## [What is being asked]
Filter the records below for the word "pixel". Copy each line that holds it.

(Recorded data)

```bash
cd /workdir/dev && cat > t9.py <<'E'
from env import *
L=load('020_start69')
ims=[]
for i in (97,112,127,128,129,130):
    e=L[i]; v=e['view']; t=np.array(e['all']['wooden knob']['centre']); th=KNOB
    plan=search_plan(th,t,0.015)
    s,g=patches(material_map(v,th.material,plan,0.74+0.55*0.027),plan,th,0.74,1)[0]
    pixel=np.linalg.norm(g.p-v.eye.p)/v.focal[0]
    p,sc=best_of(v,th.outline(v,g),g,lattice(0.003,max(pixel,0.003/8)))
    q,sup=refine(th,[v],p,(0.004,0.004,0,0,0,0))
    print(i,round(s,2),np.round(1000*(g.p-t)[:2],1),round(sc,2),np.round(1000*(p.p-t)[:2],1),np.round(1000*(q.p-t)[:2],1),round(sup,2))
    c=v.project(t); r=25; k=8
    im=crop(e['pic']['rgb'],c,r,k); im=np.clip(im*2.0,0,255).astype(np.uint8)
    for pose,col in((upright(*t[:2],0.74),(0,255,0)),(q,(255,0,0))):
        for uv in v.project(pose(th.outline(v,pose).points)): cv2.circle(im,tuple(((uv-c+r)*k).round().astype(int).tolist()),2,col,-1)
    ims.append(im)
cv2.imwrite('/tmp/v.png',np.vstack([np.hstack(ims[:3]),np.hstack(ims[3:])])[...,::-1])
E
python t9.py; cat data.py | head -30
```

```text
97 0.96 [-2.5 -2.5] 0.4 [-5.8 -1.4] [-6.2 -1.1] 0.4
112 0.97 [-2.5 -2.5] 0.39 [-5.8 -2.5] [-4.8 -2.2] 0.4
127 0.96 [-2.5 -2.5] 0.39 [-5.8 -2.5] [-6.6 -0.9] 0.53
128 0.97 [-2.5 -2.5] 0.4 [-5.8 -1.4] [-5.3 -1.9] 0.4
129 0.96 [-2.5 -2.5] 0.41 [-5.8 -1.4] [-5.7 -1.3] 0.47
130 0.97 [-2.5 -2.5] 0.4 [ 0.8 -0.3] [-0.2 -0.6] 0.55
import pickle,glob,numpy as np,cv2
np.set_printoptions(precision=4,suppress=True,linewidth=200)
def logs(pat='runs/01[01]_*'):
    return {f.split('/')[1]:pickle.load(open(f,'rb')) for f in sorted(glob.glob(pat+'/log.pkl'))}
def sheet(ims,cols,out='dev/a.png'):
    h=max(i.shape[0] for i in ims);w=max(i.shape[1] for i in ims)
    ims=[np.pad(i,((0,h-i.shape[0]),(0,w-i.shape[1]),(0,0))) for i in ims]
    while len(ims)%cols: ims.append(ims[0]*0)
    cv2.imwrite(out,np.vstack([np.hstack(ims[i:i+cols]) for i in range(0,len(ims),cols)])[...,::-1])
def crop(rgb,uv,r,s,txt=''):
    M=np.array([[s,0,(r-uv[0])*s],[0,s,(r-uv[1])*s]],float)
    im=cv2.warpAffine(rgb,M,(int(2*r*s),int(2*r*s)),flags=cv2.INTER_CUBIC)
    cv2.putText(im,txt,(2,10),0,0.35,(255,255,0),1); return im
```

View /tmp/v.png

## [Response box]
    pixel=np.linalg.norm(g.p-v.eye.p)/v.focal[0]
    p,sc=best_of(v,th.outline(v,g),g,lattice(0.003,max(pixel,0.003/8)))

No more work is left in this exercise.